= Ronald and Nancy Reagan Research Institute =

The Ronald and Nancy Reagan Research Institute, an affiliate of the National Alzheimer's Association in Chicago, Illinois, is an initiative founded by former United States President Ronald Reagan and First Lady Nancy Reagan to accelerate the progress of Alzheimer's disease research. The center was dedicated in 1995.

== Overview ==

The development of the institute marked an important milestone in the maturation of Alzheimer's research; in 1982, most Alzheimer's research projects posed broad questions regarding the nature and effects of the disease, while the Reagan institute largely introduced – and expanded – the biological segment of disease research. The institute has awarded $12 million in research grants, and created the Ronald and Nancy Reagan Research Institute Award, given to individuals who have contributed greatly to Alzheimer's research.

President Ronald Reagan was diagnosed with Alzheimer's in 1994, and released a letter to the American people announcing his affliction. His diagnosis and decision to go public with the news greatly affected the perception of Alzheimer's and reduced the stigma attached to the disease. In 1995, he and Mrs. Reagan established the institute. When the president became too incapacitated and could not function normally, Nancy Reagan began supporting federally funded embryonic stem cell research in the hopes that such research could lead to an Alzheimer's cure. She also remained an honorary board member of the research institute. President Reagan's daughter, Maureen Reagan Revell, was very active within the research center until her death in 2001.

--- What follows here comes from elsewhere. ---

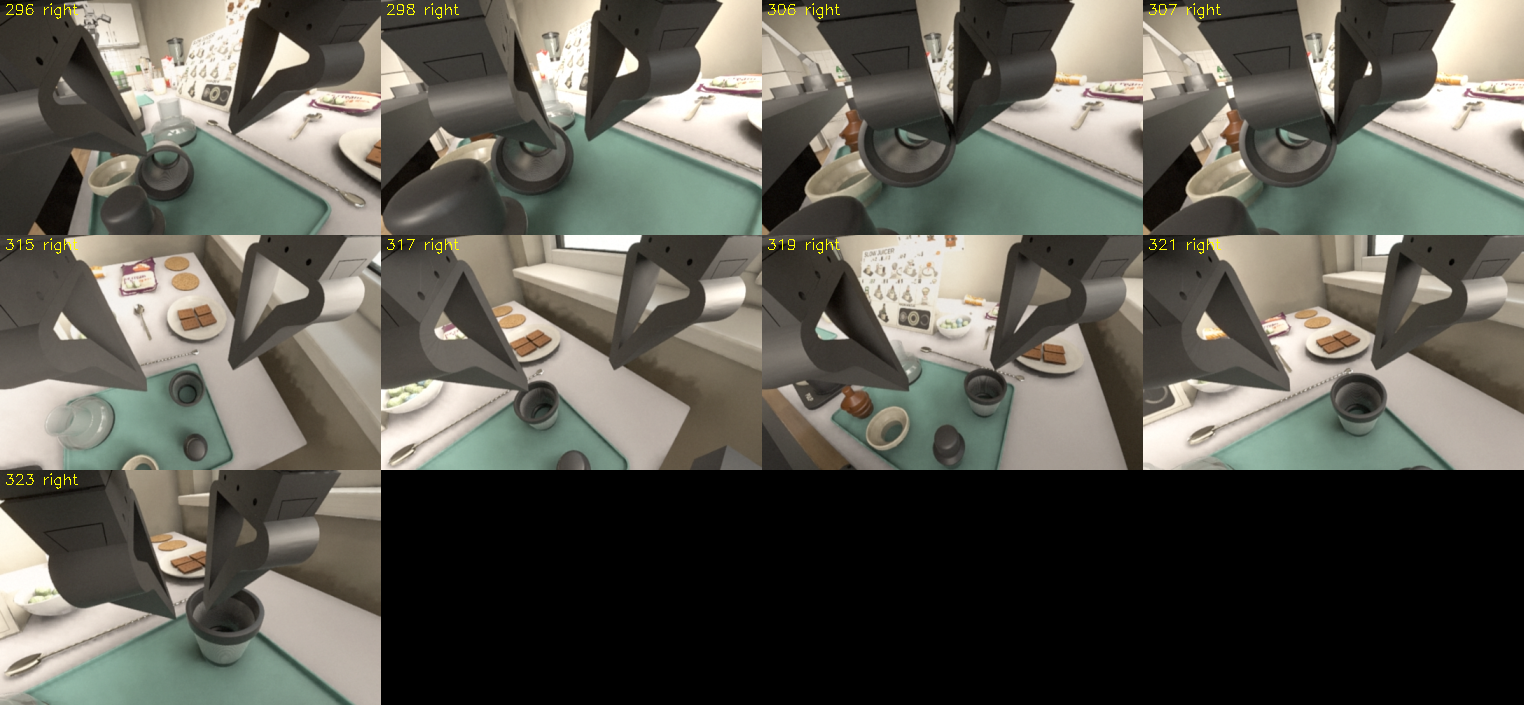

As of 2007, an estimated 5.1 million Americans have Alzheimer's disease. This number includes 4.9 million people age 65 and older, and at least 200,000 individuals younger than 65 with early-onset Alzheimer's. According to the Alzheimer's Association, an American is diagnosed with the disease every 72 seconds. Although there is not yet any treatment that can delay or stop the deterioration of brain cells in Alzheimer's disease, researchers have identified a number of new treatment strategies that may have the potential to change its course. A number of experimental therapies based on the amyloid hypothesis and other targets have reached various stages of clinical testing in human volunteers. The Ronald and Nancy Reagan Research Institute funded a book by leading Alzheimer's researchers about progress in new treatment strategies for Alzheimer's and Parkinson's disease.